Everything lands there first. Bug I just hit. Link a coworker dropped in Slack. Half-formed idea about an agent pattern. A snippet I want to keep. No tags, no folder decision, no formatting overhead. Just a bullet point with the date stamp at the top.
Friction kills capture.
The processing happens later. I have Claude do a fifteen-minute sweep on Friday. Anything still useful gets moved into Projects, Areas, or Resources. Anything that’s just noise gets left in the daily note as a record. Without that weekly sweep, daily notes turn into a graveyard of unprocessed ideas. Your second brain becomes just a junk drawer.
The mental model: daily notes are the inbox. PARA is the filing cabinet.
The brain only works if you actually write to it. And you’ll only write to it if writing costs nothing.
The Real Reason This Matters Now
This is the part I’d skip past in 2024 and lead with in 2026.

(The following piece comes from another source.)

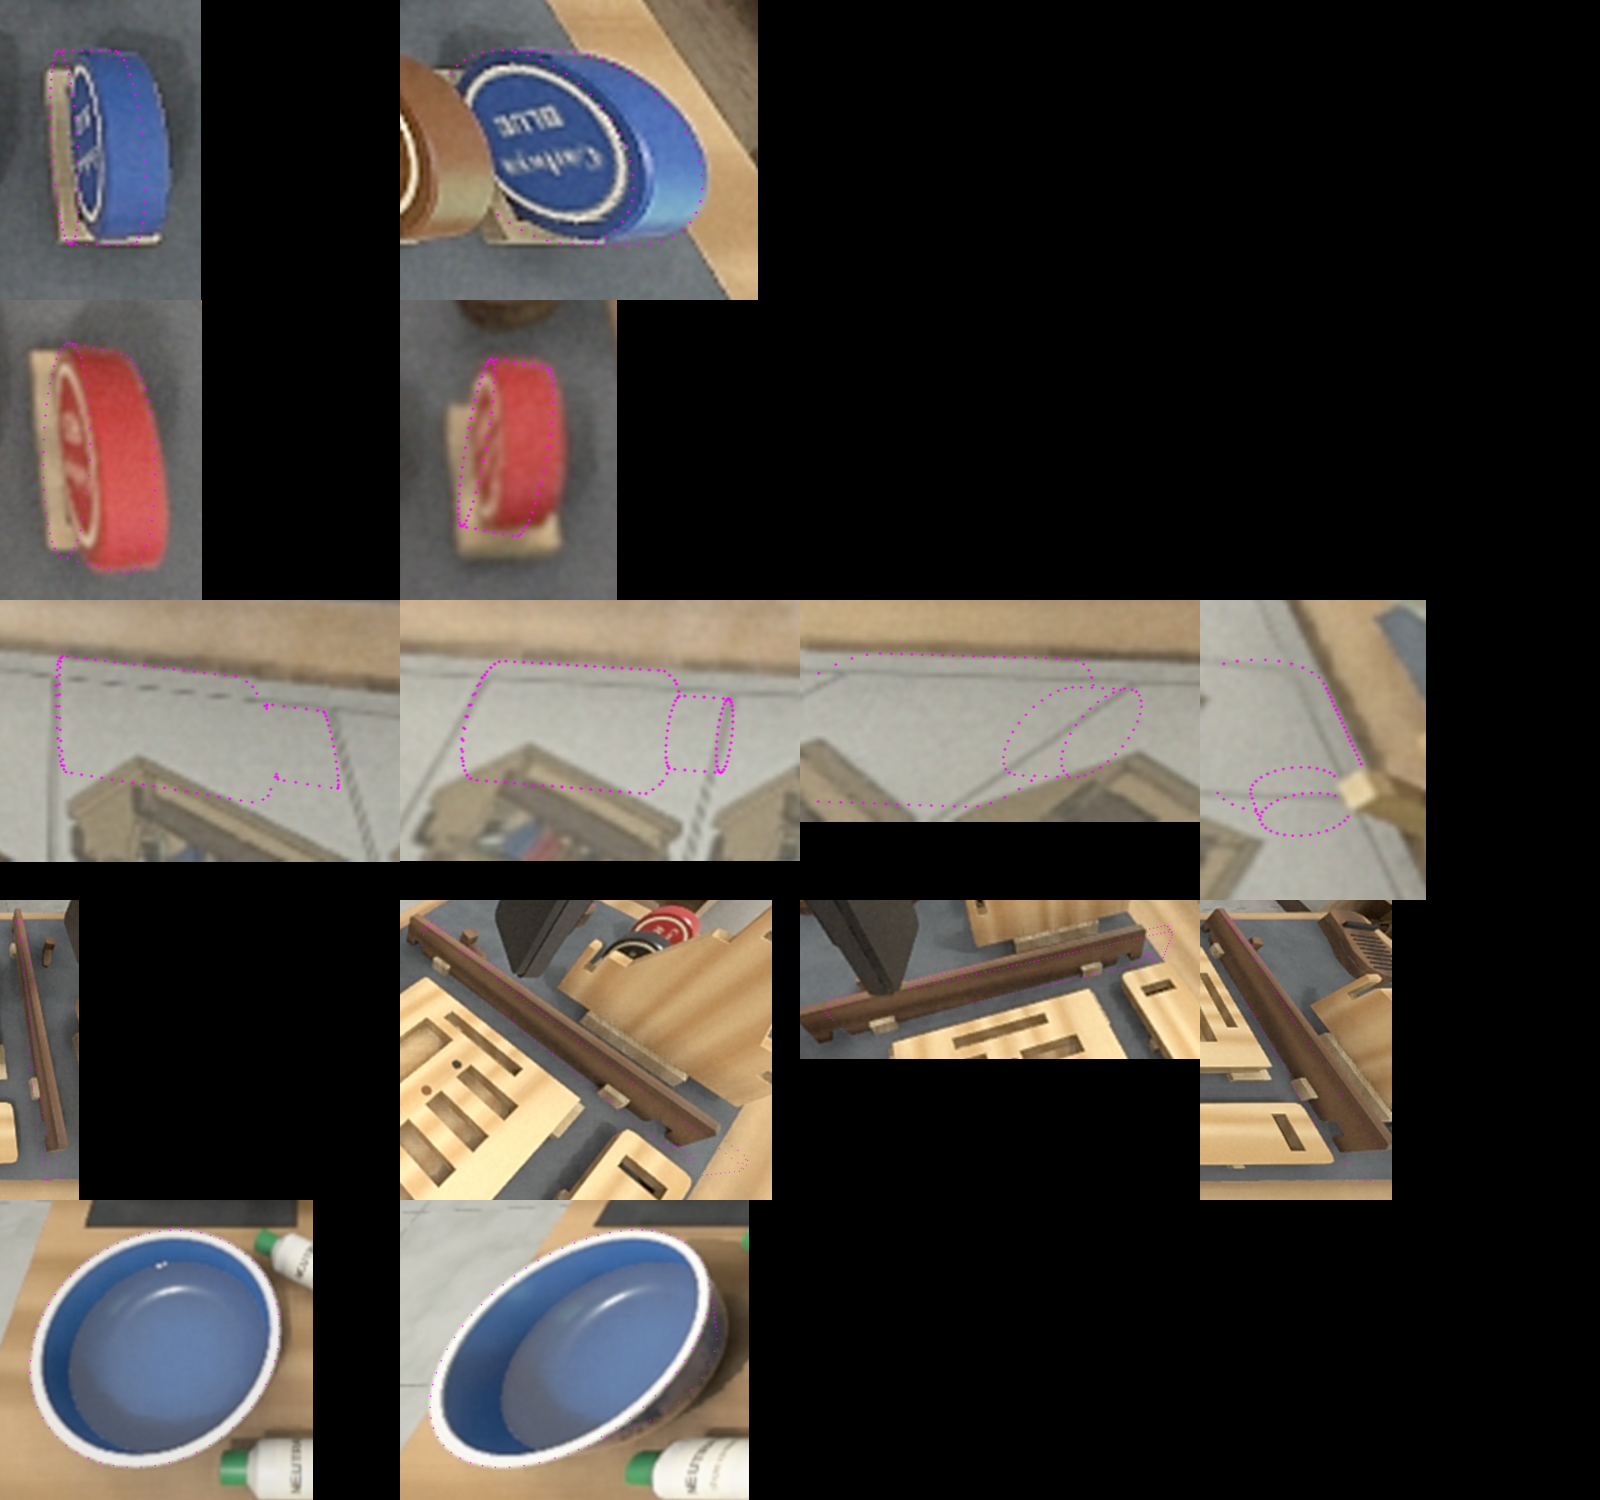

A second brain in Obsidian isn’t just for you anymore. It’s the persistent memory layer for every agent you point at it.
The workflows are already here. You can start your day with a prompt for Claude to open today’s notes and recap yesterday’s tasks. Then, at the end of the day, use a prompt to file those notes into the correct folders. Others may use Claude with the filesystem MCP server to manage a 12-million-word vault. Bulk frontmatter edits, semantic search by concept, link repair across years of notes.
Pick whichever pattern matches your taste. The substrate is the same.
The notes aren’t becoming less valuable. They’re becoming the most valuable thing on disk.